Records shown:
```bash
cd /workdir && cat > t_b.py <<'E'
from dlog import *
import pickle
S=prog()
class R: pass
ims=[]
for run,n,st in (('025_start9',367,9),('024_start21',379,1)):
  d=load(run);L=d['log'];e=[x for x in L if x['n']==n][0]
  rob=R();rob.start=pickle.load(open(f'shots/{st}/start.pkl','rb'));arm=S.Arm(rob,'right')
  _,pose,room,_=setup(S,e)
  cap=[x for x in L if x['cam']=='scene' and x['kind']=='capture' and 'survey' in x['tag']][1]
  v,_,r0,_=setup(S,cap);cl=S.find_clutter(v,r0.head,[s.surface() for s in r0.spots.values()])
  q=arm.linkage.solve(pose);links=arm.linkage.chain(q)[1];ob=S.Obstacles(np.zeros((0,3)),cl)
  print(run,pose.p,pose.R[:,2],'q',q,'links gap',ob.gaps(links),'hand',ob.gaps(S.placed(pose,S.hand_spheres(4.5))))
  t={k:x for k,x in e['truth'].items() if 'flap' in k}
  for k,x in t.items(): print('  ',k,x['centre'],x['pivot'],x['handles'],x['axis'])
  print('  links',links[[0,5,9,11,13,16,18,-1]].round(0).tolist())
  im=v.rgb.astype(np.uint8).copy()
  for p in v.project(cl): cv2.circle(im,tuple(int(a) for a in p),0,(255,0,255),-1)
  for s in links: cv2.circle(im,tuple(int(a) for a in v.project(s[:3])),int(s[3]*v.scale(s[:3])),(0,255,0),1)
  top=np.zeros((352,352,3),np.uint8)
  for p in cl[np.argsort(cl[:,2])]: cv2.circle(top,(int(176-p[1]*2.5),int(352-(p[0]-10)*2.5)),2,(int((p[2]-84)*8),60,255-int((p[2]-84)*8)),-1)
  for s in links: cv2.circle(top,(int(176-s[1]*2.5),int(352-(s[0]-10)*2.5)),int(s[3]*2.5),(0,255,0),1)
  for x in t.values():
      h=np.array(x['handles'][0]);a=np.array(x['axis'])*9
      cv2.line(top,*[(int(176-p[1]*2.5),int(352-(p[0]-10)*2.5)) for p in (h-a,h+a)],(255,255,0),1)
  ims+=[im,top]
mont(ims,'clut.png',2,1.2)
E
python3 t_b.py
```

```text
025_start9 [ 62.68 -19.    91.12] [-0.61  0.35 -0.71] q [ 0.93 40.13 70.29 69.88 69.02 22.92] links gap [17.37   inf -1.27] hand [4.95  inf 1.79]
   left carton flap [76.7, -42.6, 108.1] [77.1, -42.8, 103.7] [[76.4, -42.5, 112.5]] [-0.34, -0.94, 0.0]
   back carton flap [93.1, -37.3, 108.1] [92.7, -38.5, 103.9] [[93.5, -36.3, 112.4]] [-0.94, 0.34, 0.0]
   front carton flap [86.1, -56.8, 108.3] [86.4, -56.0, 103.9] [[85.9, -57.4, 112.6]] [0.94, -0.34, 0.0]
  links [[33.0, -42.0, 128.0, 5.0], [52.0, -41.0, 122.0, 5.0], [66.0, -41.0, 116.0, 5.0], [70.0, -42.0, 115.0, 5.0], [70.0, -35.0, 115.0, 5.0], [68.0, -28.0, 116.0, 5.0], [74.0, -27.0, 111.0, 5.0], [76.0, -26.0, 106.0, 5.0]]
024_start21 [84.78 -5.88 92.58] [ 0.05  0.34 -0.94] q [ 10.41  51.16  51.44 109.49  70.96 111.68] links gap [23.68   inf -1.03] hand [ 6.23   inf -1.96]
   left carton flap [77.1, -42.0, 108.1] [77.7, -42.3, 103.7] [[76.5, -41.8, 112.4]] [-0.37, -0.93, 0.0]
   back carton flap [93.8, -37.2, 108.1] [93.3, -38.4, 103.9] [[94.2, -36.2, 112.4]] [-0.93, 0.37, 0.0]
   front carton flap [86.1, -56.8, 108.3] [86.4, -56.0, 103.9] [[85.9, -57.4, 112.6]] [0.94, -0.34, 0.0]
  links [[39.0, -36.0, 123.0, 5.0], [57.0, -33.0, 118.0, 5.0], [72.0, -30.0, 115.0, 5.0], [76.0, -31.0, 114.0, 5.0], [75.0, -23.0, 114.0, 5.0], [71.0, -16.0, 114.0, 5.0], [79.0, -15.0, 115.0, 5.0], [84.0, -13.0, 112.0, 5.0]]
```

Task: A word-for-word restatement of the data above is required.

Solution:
```bash
cd /workdir && cat > t_b.py <<'E'
from dlog import *
import pickle
S=prog()
class R: pass
ims=[]
for run,n,st in (('025_start9',367,9),('024_start21',379,1)):
  d=load(run);L=d['log'];e=[x for x in L if x['n']==n][0]
  rob=R();rob.start=pickle.load(open(f'shots/{st}/start.pkl','rb'));arm=S.Arm(rob,'right')
  _,pose,room,_=setup(S,e)
  cap=[x for x in L if x['cam']=='scene' and x['kind']=='capture' and 'survey' in x['tag']][1]
  v,_,r0,_=setup(S,cap);cl=S.find_clutter(v,r0.head,[s.surface() for s in r0.spots.values()])
  q=arm.linkage.solve(pose);links=arm.linkage.chain(q)[1];ob=S.Obstacles(np.zeros((0,3)),cl)
  print(run,pose.p,pose.R[:,2],'q',q,'links gap',ob.gaps(links),'hand',ob.gaps(S.placed(pose,S.hand_spheres(4.5))))
  t={k:x for k,x in e['truth'].items() if 'flap' in k}
  for k,x in t.items(): print('  ',k,x['centre'],x['pivot'],x['handles'],x['axis'])
  print('  links',links[[0,5,9,11,13,16,18,-1]].round(0).tolist())
  im=v.rgb.astype(np.uint8).copy()
  for p in v.project(cl): cv2.circle(im,tuple(int(a) for a in p),0,(255,0,255),-1)
  for s in links: cv2.circle(im,tuple(int(a) for a in v.project(s[:3])),int(s[3]*v.scale(s[:3])),(0,255,0),1)
  top=np.zeros((352,352,3),np.uint8)
  for p in cl[np.argsort(cl[:,2])]: cv2.circle(top,(int(176-p[1]*2.5),int(352-(p[0]-10)*2.5)),2,(int((p[2]-84)*8),60,255-int((p[2]-84)*8)),-1)
  for s in links: cv2.circle(top,(int(176-s[1]*2.5),int(352-(s[0]-10)*2.5)),int(s[3]*2.5),(0,255,0),1)
  for x in t.values():
      h=np.array(x['handles'][0]);a=np.array(x['axis'])*9
      cv2.line(top,*[(int(176-p[1]*2.5),int(352-(p[0]-10)*2.5)) for p in (h-a,h+a)],(255,255,0),1)
  ims+=[im,top]
mont(ims,'clut.png',2,1.2)
E
python3 t_b.py
```

```text
025_start9 [ 62.68 -19.    91.12] [-0.61  0.35 -0.71] q [ 0.93 40.13 70.29 69.88 69.02 22.92] links gap [17.37   inf -1.27] hand [4.95  inf 1.79]
   left carton flap [76.7, -42.6, 108.1] [77.1, -42.8, 103.7] [[76.4, -42.5, 112.5]] [-0.34, -0.94, 0.0]
   back carton flap [93.1, -37.3, 108.1] [92.7, -38.5, 103.9] [[93.5, -36.3, 112.4]] [-0.94, 0.34, 0.0]
   front carton flap [86.1, -56.8, 108.3] [86.4, -56.0, 103.9] [[85.9, -57.4, 112.6]] [0.94, -0.34, 0.0]
  links [[33.0, -42.0, 128.0, 5.0], [52.0, -41.0, 122.0, 5.0], [66.0, -41.0, 116.0, 5.0], [70.0, -42.0, 115.0, 5.0], [70.0, -35.0, 115.0, 5.0], [68.0, -28.0, 116.0, 5.0], [74.0, -27.0, 111.0, 5.0], [76.0, -26.0, 106.0, 5.0]]
024_start21 [84.78 -5.88 92.58] [ 0.05  0.34 -0.94] q [ 10.41  51.16  51.44 109.49  70.96 111.68] links gap [23.68   inf -1.03] hand [ 6.23   inf -1.96]
   left carton flap [77.1, -42.0, 108.1] [77.7, -42.3, 103.7] [[76.5, -41.8, 112.4]] [-0.37, -0.93, 0.0]
   back carton flap [93.8, -37.2, 108.1] [93.3, -38.4, 103.9] [[94.2, -36.2, 112.4]] [-0.93, 0.37, 0.0]
   front carton flap [86.1, -56.8, 108.3] [86.4, -56.0, 103.9] [[85.9, -57.4, 112.6]] [0.94, -0.34, 0.0]
  links [[39.0, -36.0, 123.0, 5.0], [57.0, -33.0, 118.0, 5.0], [72.0, -30.0, 115.0, 5.0], [76.0, -31.0, 114.0, 5.0], [75.0, -23.0, 114.0, 5.0], [71.0, -16.0, 114.0, 5.0], [79.0, -15.0, 115.0, 5.0], [84.0, -13.0, 112.0, 5.0]]
```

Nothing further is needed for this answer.